Atrial natriuretic peptide (ANP) is a cardiac endocrine with a role in lowering blood pressure by regulating the water–salt balance in the body (8, 9). Also ANP is widely accepted as the diagnostic, prognostic, and cost-effective biomarkers for acute coronary syndrome (ACS) in the clinic (10). Stretch stimulation was known to be the strongest factor for ANP secretion (11). The proposal of the gut–heart GLP-1R–ANP axis links GLP-1R to ANP, and GLP-1 can play an important role in the secretion and expression of ANP (10). There was a positive correlation between GLP-1 and ANP secretion in non-diabetic studies with Angiotensinogen II-induced hypertension (11, 12, 13). This is in contrast to patient data from our previous clinical investigation, in which measurements of ANP and GLP-1 in patients with ACS showed a decrease in GLP-1 but an increase in ANP content. Therefore, we investigated the regulatory effect of GLP-1R agonist liraglutide on ANP secretion in the rodent heart and its mechanism.
Materials and methods
Patient samples
We collected 1409 patients aged between 25 and 80 years who attended the affiliated hospital of Yanbian University between 2021 and 2022. Among them, by the principle of patient voluntariness, 163 blood samples were collected for the determination of relevant indicators.

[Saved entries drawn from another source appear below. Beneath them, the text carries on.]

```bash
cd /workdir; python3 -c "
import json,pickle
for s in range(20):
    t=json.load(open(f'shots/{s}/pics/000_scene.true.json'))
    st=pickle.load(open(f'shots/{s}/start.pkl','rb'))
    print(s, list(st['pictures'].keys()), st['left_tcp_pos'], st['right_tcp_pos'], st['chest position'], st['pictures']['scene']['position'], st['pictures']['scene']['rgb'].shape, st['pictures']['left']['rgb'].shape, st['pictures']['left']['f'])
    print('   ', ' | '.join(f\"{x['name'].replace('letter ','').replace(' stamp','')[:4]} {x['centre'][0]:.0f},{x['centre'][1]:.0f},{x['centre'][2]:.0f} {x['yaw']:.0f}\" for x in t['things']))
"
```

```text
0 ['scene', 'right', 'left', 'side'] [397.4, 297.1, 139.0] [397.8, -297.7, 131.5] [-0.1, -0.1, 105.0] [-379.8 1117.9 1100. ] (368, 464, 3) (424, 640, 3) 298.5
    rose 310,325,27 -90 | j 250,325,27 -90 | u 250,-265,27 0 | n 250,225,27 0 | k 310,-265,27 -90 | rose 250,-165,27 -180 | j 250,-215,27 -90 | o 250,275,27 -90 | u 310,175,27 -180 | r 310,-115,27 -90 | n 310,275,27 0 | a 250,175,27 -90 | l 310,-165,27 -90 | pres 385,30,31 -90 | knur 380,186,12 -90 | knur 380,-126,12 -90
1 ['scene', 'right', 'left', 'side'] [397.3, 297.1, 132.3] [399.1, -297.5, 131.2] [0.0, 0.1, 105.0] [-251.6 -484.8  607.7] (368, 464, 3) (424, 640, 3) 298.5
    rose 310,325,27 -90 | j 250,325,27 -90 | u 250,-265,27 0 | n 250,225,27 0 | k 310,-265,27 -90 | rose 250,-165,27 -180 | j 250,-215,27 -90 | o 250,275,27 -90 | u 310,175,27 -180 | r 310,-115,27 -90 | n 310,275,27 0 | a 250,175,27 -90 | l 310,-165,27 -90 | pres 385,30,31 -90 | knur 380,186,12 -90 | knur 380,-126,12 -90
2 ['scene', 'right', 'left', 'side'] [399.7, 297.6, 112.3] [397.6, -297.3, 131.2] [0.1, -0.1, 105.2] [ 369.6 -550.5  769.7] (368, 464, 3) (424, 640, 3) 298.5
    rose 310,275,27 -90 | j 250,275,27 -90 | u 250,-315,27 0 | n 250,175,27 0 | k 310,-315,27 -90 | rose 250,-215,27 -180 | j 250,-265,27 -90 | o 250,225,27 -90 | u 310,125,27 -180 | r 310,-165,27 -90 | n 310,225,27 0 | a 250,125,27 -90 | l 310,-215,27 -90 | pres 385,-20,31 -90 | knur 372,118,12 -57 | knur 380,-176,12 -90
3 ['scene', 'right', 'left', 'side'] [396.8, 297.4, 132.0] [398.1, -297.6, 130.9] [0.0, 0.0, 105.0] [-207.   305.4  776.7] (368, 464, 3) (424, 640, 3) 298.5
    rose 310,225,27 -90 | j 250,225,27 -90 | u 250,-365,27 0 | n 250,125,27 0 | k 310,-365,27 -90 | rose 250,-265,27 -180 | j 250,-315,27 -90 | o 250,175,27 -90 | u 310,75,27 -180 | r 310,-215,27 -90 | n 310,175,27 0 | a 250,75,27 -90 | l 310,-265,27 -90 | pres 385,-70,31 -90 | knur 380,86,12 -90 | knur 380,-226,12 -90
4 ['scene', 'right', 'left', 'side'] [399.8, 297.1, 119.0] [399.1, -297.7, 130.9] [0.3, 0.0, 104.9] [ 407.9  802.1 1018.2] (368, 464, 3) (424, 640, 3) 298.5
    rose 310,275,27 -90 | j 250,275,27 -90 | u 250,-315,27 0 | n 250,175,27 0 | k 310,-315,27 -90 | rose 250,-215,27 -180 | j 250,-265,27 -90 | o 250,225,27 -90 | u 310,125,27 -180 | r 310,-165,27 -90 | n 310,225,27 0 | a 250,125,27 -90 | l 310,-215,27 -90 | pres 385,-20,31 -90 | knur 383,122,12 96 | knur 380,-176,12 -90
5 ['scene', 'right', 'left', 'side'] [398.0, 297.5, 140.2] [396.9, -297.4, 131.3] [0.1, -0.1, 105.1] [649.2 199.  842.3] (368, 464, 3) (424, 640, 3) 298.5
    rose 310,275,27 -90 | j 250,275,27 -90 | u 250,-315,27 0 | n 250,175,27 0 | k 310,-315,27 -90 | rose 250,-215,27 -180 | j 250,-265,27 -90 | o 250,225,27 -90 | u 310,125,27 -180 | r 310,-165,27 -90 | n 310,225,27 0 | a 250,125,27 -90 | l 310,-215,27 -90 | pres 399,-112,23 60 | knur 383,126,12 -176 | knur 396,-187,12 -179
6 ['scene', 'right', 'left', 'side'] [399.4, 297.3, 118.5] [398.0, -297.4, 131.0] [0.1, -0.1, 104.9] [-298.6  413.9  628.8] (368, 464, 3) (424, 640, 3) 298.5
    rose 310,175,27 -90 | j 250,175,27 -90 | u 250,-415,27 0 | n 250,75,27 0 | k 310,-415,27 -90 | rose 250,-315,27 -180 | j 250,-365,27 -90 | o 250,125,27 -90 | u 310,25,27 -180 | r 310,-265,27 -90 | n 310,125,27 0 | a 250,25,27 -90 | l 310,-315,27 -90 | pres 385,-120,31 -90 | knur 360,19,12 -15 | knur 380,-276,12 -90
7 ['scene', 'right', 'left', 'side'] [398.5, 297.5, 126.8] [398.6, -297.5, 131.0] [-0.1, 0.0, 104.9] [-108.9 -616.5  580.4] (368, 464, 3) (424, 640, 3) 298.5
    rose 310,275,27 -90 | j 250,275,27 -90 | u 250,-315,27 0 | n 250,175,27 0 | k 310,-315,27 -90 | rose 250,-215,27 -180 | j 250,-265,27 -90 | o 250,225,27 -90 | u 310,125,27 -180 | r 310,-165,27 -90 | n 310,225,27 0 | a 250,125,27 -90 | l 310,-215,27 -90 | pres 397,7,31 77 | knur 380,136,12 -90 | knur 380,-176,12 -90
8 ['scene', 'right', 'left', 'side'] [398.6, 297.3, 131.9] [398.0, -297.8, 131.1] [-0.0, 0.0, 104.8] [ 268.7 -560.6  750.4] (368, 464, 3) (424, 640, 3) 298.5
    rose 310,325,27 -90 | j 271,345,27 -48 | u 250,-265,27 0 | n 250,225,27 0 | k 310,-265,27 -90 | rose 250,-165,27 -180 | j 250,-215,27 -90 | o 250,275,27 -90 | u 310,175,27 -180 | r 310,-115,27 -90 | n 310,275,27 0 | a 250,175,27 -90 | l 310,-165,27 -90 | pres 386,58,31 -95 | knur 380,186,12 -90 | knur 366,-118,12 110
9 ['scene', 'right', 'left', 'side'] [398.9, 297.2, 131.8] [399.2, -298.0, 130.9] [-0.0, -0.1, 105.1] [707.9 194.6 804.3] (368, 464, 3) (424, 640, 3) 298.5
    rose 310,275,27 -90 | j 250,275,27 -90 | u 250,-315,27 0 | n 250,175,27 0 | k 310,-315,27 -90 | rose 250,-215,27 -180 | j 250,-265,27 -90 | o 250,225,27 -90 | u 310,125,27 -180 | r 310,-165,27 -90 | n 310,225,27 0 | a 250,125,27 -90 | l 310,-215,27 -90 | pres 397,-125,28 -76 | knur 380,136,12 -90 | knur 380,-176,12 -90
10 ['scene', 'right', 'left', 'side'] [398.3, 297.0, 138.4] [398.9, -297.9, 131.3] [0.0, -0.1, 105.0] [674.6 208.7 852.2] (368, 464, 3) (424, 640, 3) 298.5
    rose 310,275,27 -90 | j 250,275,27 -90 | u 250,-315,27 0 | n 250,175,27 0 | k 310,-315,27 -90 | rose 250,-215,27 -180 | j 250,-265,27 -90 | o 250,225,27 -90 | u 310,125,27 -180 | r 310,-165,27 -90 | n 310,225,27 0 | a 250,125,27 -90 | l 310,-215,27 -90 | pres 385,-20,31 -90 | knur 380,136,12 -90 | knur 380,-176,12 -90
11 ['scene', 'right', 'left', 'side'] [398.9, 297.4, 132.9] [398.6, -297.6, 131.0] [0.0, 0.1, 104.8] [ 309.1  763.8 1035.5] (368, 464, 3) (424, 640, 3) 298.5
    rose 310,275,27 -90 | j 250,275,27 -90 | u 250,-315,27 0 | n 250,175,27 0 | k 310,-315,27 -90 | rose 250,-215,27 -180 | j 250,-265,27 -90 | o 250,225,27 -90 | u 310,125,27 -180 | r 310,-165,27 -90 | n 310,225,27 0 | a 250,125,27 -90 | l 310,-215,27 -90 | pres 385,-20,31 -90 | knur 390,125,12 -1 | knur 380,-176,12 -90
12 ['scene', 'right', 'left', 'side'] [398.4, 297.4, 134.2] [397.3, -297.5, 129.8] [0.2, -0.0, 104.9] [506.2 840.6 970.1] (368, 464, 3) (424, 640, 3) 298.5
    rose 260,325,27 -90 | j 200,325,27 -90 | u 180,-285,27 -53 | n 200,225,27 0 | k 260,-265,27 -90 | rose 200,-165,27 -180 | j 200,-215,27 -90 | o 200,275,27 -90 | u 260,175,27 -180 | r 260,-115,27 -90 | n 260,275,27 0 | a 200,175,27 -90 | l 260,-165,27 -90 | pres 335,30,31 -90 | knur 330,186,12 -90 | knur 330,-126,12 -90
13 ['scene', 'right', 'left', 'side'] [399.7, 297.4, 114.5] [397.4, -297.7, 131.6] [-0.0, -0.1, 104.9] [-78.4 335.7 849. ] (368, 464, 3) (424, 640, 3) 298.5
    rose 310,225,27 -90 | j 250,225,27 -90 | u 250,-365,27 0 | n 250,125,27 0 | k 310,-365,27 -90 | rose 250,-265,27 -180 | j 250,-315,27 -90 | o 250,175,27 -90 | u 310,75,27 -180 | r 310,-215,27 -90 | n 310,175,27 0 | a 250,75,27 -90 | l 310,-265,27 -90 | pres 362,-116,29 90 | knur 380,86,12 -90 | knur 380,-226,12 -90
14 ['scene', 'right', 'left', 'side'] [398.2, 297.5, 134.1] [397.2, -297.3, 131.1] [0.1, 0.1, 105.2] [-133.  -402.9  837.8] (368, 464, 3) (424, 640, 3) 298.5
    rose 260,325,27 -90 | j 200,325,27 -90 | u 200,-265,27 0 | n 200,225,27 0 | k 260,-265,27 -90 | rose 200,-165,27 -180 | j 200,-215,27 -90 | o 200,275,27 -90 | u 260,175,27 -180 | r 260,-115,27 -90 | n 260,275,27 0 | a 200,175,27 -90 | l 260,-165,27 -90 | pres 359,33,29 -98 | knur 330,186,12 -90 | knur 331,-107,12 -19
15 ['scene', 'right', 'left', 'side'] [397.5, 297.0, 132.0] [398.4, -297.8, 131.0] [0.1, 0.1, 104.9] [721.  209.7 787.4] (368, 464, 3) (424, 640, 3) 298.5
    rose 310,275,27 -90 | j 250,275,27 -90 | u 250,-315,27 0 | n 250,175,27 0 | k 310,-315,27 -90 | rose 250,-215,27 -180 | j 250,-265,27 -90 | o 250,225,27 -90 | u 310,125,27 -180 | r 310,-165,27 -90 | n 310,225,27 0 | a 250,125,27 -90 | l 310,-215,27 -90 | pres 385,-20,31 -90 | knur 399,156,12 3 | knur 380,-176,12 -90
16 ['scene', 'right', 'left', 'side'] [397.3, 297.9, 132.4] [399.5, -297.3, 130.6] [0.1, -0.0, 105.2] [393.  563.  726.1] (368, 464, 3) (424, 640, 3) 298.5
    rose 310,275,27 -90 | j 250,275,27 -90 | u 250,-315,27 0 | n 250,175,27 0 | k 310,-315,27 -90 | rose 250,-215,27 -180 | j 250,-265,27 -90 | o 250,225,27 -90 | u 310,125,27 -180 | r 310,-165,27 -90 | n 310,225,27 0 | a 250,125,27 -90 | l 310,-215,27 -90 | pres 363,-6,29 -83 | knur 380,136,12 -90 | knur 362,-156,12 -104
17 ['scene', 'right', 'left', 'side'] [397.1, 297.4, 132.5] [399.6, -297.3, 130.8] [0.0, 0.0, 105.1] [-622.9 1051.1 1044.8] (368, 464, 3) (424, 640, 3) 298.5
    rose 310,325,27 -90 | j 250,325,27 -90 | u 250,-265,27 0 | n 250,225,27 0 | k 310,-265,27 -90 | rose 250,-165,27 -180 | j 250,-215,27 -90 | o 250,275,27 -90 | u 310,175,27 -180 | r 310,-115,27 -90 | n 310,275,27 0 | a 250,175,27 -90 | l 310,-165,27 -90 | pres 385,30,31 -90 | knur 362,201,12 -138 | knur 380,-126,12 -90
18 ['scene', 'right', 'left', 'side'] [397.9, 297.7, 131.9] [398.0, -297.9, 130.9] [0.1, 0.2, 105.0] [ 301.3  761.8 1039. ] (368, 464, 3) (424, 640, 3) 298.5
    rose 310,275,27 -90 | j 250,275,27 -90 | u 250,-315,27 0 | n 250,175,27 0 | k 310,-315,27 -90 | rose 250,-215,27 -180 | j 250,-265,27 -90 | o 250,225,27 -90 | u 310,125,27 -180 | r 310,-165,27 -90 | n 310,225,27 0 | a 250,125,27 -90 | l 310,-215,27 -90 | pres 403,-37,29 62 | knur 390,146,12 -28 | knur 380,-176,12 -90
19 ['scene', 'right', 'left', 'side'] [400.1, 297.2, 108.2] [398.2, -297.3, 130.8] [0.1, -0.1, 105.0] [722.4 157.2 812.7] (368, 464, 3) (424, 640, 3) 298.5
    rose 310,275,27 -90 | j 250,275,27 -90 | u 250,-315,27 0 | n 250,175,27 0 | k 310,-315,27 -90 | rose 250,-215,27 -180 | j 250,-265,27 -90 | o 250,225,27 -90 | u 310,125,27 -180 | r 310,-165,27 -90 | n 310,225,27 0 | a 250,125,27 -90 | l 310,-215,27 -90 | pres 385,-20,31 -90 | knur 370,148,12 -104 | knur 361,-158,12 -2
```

The patients who do not have any cardiovascular disease are assigned to the control group. The rest patients were divided into the acute non-ST-elevation myocardial infarction (NSTEMI) group, acute ST-elevation myocardial infarction (STEMI) group, and unstable angina (UA) group according to myocardial injury index and ECG characteristics. Written informed consent for publication of their details was obtained from the patients involved in the study. The study protocol was approved by the Ethics Committee of Yanbian University Hospital, Yanji, Jilin Province, China, and informed consent was obtained from all the patients or the family members of the patients before the study.
Animals
Sprague–Dawley (SD) rats (180 ± 40 g) and C57BL/6 wild-type (WT) mice (20 ± 5 g) were used, provided by the laboratory animal center of Yanbian University (License No. SCK (Ji)2003-0005) and Liaoning Changsheng Biotechnology Co., Ltd. (License No. SCXK (Liao)2020-0001). DPP-4 knockout mice (20 ± 5 g), purchased from Shanghai model organisms. DPP-4 inhibitors have been used in the treatment of type II diabetes mellitus (T2MD) to block the degradation and inactivation of GLP-1 (14). All animals, male and female, were kept in a clean, well-ventilated, and well-lighted environment with a temperature of 25–26℃ and a humidity of 70%. All animal experiments in this study were approved by the institutional animal protection and use committee of Yanbian University and followed the National Institutes of Health Guidelines for experimental animal protection.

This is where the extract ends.